D--Lo will appreciate certain things that fall under the “culture” that’s discussed so much. Things like that help avoid the kind of problems that hammered him in L.A.

“He’s excited to be starting fresh,” Russell’s father, Antonio, told the New York Times. “He’s very excited to be in a place where he feels like the team, the organization, everybody is going to push him and have his back, 100 percent.”

“Everybody’s on the same page, just the commonality with everybody, the staff, the players, everybody’s really tight with each other. You can tell everybody’s hungry around here,” Russell told Adrian Wojnarowski.

Cohesiveness and motivation. There wasn’t much of that with his former team.

"I think guys enjoyed playing with me," Russell said, leaving open the possibility that some didn’t. "Now I'm going to make sure they do instead of not really taking it into consideration."

He even said everybody from the custodian at HSS to top executives welcomed him “with open arms” his first day in Brooklyn. That’s the kind of stuff he needs. It’s part of his second chance, yes, at 21-years-old.

From a business perspective-- and no disrespect to Brook Lopez because he WAS the franchise — but this can be the best thing that happened to the Nets in a while, especially with the direction they’re headed in ... and the young people they’re targeting to become fans.

With Jeremy Lin and his worldwide fan base and rising star Caris LeVert, the Nets may have the most marketable backcourt in the league.

Dare I say, a second chance for... ‘Brooklyn’s Backcourt’ trademark?

It’s obvious Yormark and the Nets marketeers need a star to build a younger fanbase. Enter Russell, the fashion plate who —and as we’ve said before— already knows how to Hollywood and now will learn how to Brooklyn.

See the video above with the Dyckman crowd swarming him after calling him “snitch” at the beginning of the game.
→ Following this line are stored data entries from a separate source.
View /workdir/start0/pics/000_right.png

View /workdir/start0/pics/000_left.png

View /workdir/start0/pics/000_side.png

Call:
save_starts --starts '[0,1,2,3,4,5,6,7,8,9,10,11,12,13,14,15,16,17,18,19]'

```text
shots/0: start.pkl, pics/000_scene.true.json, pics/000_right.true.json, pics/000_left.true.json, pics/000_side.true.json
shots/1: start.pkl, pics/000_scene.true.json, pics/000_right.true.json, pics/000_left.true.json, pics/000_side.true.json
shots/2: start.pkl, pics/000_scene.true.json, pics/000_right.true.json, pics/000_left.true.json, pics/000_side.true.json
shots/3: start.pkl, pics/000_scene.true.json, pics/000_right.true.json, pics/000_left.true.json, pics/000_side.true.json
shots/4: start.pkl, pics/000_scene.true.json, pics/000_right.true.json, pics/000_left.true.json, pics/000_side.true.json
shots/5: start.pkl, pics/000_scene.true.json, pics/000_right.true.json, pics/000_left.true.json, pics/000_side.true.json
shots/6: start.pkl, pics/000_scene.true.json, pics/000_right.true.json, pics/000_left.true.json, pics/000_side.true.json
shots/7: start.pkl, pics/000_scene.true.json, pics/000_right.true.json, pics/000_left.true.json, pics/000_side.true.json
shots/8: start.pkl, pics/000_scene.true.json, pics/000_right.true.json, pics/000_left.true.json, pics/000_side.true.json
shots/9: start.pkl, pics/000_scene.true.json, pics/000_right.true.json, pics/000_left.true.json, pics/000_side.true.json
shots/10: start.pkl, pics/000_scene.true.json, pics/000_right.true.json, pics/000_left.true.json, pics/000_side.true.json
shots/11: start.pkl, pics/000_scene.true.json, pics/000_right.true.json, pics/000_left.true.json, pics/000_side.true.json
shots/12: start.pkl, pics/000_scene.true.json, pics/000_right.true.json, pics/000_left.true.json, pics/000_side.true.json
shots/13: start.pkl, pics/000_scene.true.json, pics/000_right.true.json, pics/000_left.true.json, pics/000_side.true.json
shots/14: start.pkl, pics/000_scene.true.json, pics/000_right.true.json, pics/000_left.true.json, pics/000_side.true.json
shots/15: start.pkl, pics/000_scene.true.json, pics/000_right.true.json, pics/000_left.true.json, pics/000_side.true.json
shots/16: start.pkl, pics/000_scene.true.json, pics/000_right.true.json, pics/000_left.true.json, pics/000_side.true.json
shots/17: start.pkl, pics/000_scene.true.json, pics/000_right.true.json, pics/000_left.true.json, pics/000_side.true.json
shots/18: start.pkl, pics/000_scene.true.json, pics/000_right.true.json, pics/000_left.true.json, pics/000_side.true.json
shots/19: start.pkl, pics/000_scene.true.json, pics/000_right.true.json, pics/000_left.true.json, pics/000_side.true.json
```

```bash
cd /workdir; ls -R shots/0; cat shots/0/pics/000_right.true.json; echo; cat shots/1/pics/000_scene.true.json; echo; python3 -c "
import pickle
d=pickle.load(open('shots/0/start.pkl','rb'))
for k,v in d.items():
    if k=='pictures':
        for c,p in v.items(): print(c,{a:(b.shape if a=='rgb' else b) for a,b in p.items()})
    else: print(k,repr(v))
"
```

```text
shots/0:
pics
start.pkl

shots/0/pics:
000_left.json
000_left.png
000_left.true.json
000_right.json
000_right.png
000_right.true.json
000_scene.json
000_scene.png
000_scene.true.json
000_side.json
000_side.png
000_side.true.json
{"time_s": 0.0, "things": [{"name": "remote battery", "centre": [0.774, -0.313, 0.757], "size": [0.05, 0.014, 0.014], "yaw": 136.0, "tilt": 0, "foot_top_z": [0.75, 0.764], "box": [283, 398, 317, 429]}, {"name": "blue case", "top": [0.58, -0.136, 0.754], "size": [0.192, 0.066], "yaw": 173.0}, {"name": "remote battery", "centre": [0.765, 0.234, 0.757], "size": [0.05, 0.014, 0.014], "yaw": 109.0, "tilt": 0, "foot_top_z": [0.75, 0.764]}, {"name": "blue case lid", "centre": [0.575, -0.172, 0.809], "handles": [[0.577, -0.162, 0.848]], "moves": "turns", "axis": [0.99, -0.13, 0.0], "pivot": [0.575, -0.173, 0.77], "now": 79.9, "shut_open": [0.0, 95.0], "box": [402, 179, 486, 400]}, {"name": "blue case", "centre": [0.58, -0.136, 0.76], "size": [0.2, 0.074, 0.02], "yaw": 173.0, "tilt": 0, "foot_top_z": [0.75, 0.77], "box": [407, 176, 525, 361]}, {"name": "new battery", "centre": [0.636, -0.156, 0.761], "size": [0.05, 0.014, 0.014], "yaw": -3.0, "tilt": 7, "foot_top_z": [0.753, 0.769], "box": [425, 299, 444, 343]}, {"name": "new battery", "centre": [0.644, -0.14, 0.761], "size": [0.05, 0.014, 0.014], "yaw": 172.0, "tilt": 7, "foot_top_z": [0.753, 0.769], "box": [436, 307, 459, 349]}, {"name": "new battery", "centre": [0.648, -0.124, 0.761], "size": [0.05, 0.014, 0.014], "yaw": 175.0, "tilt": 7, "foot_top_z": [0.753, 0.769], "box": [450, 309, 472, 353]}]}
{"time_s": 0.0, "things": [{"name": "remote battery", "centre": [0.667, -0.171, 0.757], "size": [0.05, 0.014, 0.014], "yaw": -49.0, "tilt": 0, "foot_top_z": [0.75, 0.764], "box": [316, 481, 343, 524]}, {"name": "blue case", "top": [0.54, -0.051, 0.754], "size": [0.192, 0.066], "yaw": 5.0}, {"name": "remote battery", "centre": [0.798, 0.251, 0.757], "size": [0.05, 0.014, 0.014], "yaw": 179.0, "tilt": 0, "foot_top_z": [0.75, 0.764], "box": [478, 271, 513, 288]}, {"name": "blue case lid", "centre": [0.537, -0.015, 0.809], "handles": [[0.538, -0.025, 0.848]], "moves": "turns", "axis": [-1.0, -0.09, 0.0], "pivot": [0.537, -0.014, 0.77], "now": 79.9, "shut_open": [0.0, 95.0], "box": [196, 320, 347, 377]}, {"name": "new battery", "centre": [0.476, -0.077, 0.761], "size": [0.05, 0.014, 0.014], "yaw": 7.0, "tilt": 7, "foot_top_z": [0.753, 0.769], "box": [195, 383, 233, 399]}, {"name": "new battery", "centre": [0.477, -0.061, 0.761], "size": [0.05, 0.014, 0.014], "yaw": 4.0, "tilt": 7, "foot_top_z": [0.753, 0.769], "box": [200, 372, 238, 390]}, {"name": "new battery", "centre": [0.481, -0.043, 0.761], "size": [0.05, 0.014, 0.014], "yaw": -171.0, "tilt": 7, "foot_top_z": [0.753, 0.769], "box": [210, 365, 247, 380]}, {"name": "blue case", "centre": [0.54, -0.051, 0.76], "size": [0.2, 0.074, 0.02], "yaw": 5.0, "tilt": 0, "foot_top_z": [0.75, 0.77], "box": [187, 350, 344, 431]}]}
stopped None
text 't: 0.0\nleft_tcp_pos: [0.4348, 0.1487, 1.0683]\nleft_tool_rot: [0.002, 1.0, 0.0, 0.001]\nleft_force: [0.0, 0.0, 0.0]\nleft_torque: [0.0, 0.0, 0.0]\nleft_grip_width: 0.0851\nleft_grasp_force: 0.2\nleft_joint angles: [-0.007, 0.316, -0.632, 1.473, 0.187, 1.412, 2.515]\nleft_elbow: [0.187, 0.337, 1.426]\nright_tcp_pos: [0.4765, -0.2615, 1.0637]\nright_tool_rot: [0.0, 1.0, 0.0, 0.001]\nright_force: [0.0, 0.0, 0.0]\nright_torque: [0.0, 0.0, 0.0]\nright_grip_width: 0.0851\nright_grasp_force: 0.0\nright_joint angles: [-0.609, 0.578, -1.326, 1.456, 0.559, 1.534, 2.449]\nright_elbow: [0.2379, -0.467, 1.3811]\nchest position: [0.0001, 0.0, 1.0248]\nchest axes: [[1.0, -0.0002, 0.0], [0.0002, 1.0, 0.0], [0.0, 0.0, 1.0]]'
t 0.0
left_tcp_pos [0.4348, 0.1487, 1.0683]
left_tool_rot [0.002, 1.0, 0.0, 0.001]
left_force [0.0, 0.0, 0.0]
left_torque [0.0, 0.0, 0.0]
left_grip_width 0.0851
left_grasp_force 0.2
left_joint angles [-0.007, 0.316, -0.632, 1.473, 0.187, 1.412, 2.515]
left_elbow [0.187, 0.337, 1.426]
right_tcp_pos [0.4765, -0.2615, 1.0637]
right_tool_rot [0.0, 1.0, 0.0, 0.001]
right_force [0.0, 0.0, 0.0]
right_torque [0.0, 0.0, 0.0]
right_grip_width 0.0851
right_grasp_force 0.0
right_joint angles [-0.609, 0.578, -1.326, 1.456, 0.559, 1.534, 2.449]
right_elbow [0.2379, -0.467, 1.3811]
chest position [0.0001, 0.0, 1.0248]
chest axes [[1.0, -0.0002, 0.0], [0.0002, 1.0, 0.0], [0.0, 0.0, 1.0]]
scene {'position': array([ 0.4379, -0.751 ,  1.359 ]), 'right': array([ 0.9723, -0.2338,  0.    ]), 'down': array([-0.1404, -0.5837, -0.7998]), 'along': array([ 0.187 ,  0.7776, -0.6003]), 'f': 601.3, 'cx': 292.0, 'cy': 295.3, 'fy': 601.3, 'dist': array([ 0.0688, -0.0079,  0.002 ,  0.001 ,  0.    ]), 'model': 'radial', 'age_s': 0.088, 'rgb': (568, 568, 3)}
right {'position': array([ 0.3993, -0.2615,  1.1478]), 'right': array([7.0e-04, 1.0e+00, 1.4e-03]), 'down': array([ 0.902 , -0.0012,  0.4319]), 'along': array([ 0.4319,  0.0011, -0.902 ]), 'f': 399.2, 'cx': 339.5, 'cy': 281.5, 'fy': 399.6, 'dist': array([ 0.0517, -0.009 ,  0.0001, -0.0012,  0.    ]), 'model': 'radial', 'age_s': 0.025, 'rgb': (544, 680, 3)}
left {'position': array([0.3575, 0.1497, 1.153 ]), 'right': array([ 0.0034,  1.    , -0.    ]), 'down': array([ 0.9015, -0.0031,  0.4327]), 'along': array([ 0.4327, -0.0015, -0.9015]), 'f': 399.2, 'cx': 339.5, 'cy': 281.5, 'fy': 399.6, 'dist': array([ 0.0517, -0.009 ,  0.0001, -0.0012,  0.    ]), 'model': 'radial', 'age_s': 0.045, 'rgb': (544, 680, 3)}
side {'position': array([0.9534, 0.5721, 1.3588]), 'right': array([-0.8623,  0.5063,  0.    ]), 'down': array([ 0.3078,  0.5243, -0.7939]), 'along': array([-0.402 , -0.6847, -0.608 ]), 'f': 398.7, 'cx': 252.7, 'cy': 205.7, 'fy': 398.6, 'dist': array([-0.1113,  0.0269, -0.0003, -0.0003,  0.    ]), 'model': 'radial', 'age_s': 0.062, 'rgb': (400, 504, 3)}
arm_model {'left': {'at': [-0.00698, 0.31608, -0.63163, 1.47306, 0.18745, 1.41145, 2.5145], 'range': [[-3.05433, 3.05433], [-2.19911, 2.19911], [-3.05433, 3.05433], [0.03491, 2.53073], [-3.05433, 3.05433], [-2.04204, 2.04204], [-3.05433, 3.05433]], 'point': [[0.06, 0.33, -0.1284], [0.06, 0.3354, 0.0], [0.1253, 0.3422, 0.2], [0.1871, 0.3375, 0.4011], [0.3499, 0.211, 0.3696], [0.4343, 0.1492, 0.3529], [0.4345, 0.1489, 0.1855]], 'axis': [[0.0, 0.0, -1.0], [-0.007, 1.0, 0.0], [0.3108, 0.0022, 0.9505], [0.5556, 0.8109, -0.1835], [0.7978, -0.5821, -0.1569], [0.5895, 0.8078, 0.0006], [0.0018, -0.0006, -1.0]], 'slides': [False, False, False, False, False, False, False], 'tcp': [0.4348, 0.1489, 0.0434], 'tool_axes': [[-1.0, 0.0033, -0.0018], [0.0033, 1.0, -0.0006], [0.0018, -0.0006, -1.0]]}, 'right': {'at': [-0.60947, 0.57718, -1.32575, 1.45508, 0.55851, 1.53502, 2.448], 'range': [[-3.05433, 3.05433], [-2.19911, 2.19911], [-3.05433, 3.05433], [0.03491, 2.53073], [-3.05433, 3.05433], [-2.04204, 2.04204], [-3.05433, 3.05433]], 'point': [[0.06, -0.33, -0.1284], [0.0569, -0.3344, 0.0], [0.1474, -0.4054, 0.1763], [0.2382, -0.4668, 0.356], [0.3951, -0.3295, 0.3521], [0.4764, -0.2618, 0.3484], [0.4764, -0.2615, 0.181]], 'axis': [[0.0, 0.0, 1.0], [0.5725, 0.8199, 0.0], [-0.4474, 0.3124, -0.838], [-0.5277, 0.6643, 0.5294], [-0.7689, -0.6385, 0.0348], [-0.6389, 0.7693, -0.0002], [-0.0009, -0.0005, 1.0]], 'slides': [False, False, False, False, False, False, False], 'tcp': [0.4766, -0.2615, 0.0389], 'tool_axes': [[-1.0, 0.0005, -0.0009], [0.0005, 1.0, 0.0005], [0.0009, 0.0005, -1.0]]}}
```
That ‘ice in my veins’ swagger is the type of stuff that (most) NBA fans love. Take a look at who swarmed him after that Dyckman buzzer-beater. These were kids, teenagers.

Aside from all that, the most important thing is the value he brings on the court. Put in another way, the most important thing is the hope he gives the franchise and vice versa. Hope never dies, as Dmitry Razumov told Zach Lowe.

He can give the Nets what they need in many ways, and the Nets can give him what he needs to become a star in this league. He joins a team with a goal — a team that will be his for years to come - IF he wants it bad enough. The Nets culture is one where ‘team’ and ‘family’ can get mixed up.

Then President of ONEXIM Sports and Entertainment Irina Pavlova addressed the team at the end of the season at a team dinner in Chicago. As Lowe wrote, she knew her time with the Nets was coming to an end after seven years.

"In my seven years here," she said, "this is the first time it feels like a team, and not just 15 guys on a roster."

Her words mark what the guy she helped hire is trying to build here. Now hopefully, that same culture will envelop D’Angelo as the centerpiece. It’s the second chance that both sides need. Now it’s just a matter of how they make it work.